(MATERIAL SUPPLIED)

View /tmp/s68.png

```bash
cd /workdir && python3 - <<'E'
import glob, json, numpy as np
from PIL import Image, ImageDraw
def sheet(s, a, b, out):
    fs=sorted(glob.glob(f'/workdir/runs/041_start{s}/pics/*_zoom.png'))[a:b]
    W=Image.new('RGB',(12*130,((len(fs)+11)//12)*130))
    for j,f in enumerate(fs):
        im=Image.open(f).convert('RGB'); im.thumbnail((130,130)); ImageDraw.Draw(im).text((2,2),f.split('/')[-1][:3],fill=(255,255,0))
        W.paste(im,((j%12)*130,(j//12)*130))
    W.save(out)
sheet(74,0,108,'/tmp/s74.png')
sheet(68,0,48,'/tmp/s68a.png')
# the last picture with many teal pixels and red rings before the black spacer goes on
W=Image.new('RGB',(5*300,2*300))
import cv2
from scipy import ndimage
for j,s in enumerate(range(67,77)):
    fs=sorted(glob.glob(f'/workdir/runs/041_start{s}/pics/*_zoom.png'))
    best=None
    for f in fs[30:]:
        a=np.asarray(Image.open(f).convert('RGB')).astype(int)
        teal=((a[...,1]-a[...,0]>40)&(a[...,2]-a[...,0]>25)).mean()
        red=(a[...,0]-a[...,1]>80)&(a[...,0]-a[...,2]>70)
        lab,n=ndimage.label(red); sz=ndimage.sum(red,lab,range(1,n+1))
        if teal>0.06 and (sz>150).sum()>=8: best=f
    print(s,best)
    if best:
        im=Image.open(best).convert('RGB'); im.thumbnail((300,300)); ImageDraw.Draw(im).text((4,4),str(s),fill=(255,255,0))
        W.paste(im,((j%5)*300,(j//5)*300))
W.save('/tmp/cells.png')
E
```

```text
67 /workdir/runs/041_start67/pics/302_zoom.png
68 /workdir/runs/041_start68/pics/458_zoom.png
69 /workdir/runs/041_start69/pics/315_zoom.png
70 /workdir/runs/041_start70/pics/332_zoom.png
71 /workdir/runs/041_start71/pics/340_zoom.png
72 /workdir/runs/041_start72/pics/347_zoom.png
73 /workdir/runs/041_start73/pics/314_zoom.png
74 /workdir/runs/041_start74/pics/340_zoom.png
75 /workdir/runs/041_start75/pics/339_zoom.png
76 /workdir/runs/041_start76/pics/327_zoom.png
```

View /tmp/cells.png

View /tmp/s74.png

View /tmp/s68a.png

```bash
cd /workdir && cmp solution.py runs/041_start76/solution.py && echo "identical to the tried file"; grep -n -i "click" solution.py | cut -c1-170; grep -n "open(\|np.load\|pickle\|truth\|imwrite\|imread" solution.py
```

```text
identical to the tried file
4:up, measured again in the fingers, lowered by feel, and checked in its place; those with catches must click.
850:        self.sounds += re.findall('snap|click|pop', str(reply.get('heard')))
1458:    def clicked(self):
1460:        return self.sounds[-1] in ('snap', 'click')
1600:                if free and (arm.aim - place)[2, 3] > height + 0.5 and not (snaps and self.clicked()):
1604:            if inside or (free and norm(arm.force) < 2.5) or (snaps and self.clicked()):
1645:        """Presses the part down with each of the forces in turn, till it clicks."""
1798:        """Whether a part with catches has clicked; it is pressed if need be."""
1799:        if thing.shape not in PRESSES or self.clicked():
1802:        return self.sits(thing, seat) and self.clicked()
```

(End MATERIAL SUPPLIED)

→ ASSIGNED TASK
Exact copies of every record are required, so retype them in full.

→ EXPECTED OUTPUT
View /tmp/s68.png

```bash
cd /workdir && python3 - <<'E'
import glob, json, numpy as np
from PIL import Image, ImageDraw
def sheet(s, a, b, out):
    fs=sorted(glob.glob(f'/workdir/runs/041_start{s}/pics/*_zoom.png'))[a:b]
    W=Image.new('RGB',(12*130,((len(fs)+11)//12)*130))
    for j,f in enumerate(fs):
        im=Image.open(f).convert('RGB'); im.thumbnail((130,130)); ImageDraw.Draw(im).text((2,2),f.split('/')[-1][:3],fill=(255,255,0))
        W.paste(im,((j%12)*130,(j//12)*130))
    W.save(out)
sheet(74,0,108,'/tmp/s74.png')
sheet(68,0,48,'/tmp/s68a.png')
# the last picture with many teal pixels and red rings before the black spacer goes on
W=Image.new('RGB',(5*300,2*300))
import cv2
from scipy import ndimage
for j,s in enumerate(range(67,77)):
    fs=sorted(glob.glob(f'/workdir/runs/041_start{s}/pics/*_zoom.png'))
    best=None
    for f in fs[30:]:
        a=np.asarray(Image.open(f).convert('RGB')).astype(int)
        teal=((a[...,1]-a[...,0]>40)&(a[...,2]-a[...,0]>25)).mean()
        red=(a[...,0]-a[...,1]>80)&(a[...,0]-a[...,2]>70)
        lab,n=ndimage.label(red); sz=ndimage.sum(red,lab,range(1,n+1))
        if teal>0.06 and (sz>150).sum()>=8: best=f
    print(s,best)
    if best:
        im=Image.open(best).convert('RGB'); im.thumbnail((300,300)); ImageDraw.Draw(im).text((4,4),str(s),fill=(255,255,0))
        W.paste(im,((j%5)*300,(j//5)*300))
W.save('/tmp/cells.png')
E
```

```text
67 /workdir/runs/041_start67/pics/302_zoom.png
68 /workdir/runs/041_start68/pics/458_zoom.png
69 /workdir/runs/041_start69/pics/315_zoom.png
70 /workdir/runs/041_start70/pics/332_zoom.png
71 /workdir/runs/041_start71/pics/340_zoom.png
72 /workdir/runs/041_start72/pics/347_zoom.png
73 /workdir/runs/041_start73/pics/314_zoom.png
74 /workdir/runs/041_start74/pics/340_zoom.png
75 /workdir/runs/041_start75/pics/339_zoom.png
76 /workdir/runs/041_start76/pics/327_zoom.png
```

View /tmp/cells.png

View /tmp/s74.png

View /tmp/s68a.png

```bash
cd /workdir && cmp solution.py runs/041_start76/solution.py && echo "identical to the tried file"; grep -n -i "click" solution.py | cut -c1-170; grep -n "open(\|np.load\|pickle\|truth\|imwrite\|imread" solution.py
```

```text
identical to the tried file
4:up, measured again in the fingers, lowered by feel, and checked in its place; those with catches must click.
850:        self.sounds += re.findall('snap|click|pop', str(reply.get('heard')))
1458:    def clicked(self):
1460:        return self.sounds[-1] in ('snap', 'click')
1600:                if free and (arm.aim - place)[2, 3] > height + 0.5 and not (snaps and self.clicked()):
1604:            if inside or (free and norm(arm.force) < 2.5) or (snaps and self.clicked()):
1645:        """Presses the part down with each of the forces in turn, till it clicks."""
1798:        """Whether a part with catches has clicked; it is pressed if need be."""
1799:        if thing.shape not in PRESSES or self.clicked():
1802:        return self.sits(thing, seat) and self.clicked()
```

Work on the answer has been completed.